Toutefois, le succès de ce plat est loin d'être acquis. Non seulement il s'agit d'une viande artificielle élevée aux hormones et au sérum foetal de veau (qui n'aura pas plus la côte que les OGM) et en plus son goût reste mystérieux. Jean-François Hocquette, directeur de recherche à l'Inra et spécialiste des herbivores, a expliqué au Figaro que c'est "du muscle, pas de la viande. La viande résulte d'un processus particulier : quand on abat un animal, la chair prend une rigidité cadavérique puis le pH évolue naturellement, déclenchant l'action d'enzymes qui attendrissent la viande".
Un travail auquel procèdent les bouchers qui laissent reposer la viande environ deux semaines. De plus lorsqu'on mange un steak traditionnel, on ne se nourrit pas que de muscle mais également de nerfs, de collagène et de gras.
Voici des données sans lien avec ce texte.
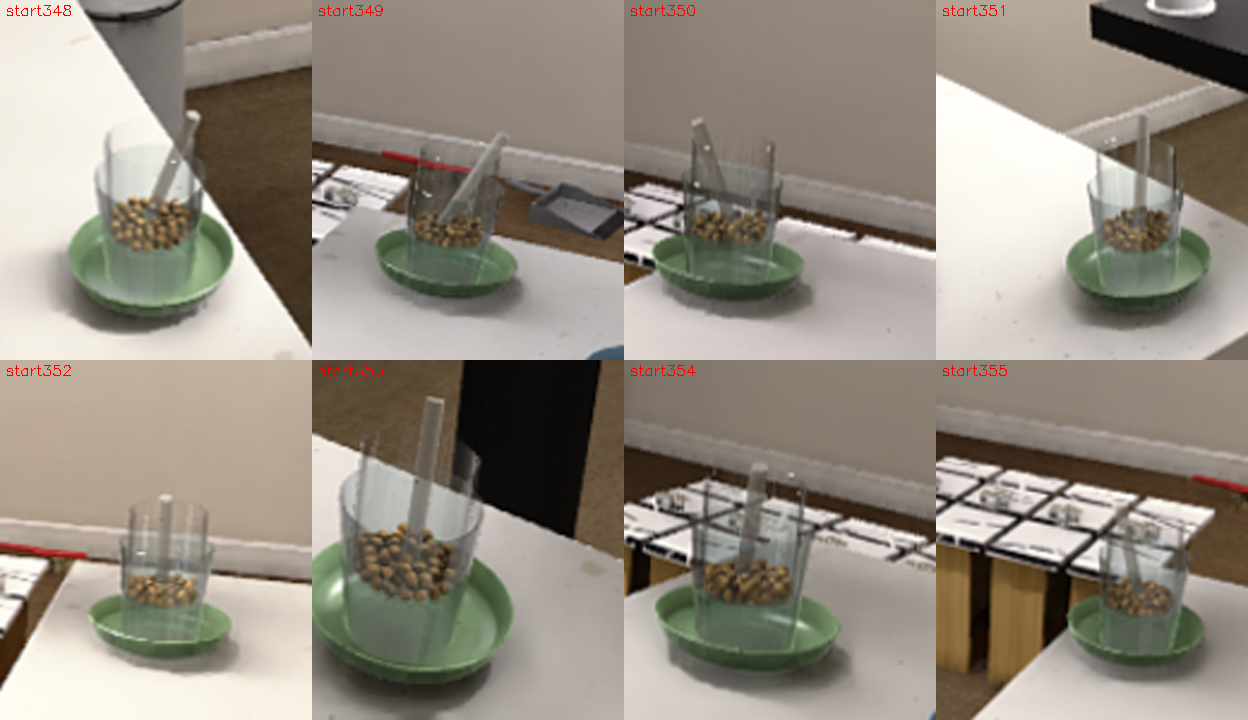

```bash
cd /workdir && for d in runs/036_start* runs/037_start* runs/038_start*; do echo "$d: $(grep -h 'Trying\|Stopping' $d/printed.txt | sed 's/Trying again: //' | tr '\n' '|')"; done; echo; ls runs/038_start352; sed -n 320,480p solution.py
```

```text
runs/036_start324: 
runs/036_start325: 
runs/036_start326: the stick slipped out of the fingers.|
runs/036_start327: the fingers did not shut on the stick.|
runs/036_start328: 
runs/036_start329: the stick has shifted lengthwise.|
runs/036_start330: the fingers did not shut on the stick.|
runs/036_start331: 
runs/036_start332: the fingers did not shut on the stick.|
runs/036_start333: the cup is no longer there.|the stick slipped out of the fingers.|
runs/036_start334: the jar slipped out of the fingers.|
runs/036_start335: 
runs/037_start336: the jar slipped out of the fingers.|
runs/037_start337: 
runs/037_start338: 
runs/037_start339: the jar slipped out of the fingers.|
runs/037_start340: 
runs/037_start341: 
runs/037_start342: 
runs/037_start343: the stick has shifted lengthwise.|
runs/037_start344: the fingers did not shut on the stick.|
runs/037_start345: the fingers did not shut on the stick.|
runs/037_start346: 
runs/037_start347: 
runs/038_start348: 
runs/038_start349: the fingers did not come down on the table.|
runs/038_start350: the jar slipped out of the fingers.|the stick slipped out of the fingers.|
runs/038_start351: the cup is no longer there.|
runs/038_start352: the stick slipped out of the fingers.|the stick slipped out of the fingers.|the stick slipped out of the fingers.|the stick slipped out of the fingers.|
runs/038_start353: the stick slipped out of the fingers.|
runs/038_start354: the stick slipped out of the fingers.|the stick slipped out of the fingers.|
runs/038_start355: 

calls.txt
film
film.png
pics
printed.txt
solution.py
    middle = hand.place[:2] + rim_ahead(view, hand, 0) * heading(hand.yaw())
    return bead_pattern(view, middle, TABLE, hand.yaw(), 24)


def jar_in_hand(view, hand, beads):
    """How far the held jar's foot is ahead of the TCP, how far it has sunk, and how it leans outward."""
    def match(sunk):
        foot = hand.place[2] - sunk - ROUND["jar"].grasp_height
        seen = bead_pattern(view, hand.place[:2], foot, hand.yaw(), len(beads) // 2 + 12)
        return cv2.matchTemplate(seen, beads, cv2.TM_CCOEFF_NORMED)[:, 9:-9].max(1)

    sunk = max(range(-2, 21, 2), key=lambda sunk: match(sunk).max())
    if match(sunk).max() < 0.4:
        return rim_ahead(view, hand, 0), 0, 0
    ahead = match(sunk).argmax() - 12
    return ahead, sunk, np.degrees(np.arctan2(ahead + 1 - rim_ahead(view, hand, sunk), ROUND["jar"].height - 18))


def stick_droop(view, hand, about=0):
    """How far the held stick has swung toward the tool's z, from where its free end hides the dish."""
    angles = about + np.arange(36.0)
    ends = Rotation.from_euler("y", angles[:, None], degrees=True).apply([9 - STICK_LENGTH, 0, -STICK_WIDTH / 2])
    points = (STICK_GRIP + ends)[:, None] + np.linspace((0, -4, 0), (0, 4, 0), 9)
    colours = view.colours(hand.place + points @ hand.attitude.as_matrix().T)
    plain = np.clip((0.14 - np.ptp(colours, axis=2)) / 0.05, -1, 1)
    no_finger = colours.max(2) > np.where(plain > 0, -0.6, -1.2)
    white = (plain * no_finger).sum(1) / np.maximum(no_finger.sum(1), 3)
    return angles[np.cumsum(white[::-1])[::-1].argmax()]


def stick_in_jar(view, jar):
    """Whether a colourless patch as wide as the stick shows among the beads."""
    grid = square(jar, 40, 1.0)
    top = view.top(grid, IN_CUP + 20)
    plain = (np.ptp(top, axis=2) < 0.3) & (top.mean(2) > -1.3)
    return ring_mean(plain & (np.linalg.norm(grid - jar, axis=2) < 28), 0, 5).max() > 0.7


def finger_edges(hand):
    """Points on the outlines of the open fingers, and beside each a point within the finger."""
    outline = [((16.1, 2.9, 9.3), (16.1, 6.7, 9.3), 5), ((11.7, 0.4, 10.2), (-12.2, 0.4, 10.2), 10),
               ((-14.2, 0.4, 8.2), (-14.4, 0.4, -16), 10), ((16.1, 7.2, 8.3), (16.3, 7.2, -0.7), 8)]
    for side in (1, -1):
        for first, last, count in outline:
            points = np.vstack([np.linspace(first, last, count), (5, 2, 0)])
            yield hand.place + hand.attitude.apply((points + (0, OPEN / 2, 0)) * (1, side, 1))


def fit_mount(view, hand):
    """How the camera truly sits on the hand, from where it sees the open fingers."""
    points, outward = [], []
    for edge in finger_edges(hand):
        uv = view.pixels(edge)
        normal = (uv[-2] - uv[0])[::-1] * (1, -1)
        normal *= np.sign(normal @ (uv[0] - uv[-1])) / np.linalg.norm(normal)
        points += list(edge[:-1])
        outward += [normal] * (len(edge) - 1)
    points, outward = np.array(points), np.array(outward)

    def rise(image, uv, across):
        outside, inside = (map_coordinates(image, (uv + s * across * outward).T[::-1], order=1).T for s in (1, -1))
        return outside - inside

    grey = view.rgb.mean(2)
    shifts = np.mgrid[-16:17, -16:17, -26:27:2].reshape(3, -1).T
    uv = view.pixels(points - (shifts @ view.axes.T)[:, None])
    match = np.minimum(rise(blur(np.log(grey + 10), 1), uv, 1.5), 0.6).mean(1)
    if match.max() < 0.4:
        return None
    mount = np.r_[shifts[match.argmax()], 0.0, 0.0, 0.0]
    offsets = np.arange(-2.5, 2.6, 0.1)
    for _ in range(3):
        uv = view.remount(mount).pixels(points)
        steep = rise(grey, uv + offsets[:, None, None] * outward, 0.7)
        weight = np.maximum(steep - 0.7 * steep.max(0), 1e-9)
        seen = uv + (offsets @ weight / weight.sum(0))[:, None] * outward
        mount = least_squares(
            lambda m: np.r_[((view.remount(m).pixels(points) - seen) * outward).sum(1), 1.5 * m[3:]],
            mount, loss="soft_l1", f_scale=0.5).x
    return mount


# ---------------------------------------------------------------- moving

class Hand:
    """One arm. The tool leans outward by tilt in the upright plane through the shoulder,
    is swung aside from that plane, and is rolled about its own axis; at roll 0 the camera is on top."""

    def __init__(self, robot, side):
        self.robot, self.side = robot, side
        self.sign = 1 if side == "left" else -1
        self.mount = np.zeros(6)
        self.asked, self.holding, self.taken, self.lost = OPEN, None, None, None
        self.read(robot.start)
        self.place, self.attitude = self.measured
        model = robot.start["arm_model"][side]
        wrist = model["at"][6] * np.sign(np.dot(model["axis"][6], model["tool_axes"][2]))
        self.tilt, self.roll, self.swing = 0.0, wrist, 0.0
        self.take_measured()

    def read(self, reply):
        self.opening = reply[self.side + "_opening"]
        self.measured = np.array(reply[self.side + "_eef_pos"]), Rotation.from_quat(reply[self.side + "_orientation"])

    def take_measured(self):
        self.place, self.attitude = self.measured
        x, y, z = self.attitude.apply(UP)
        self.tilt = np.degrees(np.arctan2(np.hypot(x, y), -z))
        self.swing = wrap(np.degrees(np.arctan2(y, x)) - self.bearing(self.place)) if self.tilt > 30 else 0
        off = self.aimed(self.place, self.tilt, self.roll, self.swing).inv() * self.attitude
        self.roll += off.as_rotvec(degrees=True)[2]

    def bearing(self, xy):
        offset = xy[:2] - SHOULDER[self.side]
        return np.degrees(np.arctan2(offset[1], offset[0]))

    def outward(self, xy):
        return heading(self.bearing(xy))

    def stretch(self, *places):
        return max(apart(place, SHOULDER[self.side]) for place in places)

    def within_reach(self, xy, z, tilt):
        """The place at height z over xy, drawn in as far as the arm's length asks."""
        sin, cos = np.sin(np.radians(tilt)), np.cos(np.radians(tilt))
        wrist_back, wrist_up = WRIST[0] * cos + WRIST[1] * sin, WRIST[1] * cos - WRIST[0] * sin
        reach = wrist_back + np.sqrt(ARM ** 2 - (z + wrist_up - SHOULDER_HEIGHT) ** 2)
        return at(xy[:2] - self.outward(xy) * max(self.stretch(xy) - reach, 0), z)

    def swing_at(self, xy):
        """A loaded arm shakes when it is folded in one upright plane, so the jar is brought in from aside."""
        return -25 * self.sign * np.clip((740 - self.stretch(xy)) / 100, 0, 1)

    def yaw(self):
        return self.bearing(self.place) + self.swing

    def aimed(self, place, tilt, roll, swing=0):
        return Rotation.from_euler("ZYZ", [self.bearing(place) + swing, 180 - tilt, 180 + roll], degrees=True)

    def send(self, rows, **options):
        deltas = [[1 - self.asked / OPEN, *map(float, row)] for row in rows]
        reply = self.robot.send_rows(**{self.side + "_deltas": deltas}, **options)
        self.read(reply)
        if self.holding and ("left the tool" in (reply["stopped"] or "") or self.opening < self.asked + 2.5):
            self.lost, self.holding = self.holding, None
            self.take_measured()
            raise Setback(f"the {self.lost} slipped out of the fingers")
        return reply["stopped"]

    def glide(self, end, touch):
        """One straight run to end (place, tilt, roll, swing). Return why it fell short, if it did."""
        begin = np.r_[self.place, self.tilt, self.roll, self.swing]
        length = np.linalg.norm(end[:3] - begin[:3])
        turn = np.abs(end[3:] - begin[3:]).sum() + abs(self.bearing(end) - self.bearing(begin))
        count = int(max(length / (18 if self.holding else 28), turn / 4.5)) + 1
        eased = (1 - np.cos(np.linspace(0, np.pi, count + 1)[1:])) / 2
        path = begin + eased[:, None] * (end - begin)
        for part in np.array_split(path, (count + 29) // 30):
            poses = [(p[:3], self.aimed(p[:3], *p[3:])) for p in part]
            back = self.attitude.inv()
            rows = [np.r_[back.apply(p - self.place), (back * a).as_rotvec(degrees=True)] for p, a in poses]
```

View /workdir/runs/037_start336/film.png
Tout cela donne son goût à la viande et explique la différence entre une bavette, une entrecôte ou un rôti, par exemple.
Le steak qui sera proposé, lui, aura été élaboré en accumulant des milliers de fines lamelles de tissu musculaire produites in vitro explique le biologiste néerlandais Mark Post, de l'université de Maastricht. C’est lui qui, avec son équipe, a développé des cellules souches prélevées sur le cou d'une vache en les plaçant dans un milieu de culture adapté. En quelques jours, les chercheurs ont obtenu une première production de tissu musculaire. M. Post a déjà annoncé une commercialisation d'ici 5 à 10 ans.
Toutefois, Jean-François Hocquette a précisé que "personne n'est encore parvenu" à passer à une production industrielle de ce qui se fait depuis des années déjà en laboratoire. "Cela nécessiterait des incubateurs géants qui n'existent pas encore", a-t-il indiqué au Figaro. De leur côté, les chercheurs hollandais et américains mettent en avant les avantages de cette méthode par rapport à l'élevage traditionnel qui nécessite énormément d'eau, d'espace, de végétaux et produit beaucoup de CO2, pour un faible rendement en terme de viande. Un argument largement repris par M. Post mais jugé assez simpliste.
"Les laboratoires géants nécessaires à la production industrielle vont nécessiter de l'eau, et des énergies fossiles pour les faire fonctionner", a relevé M. Hocquette. Aussi, selon l’expert, la meilleure solution pour réduire l'impact environnemental de l'élevage serait tout simplement de  moins manger de viande dans les pays développés en la remplaçant par des protéines végétales.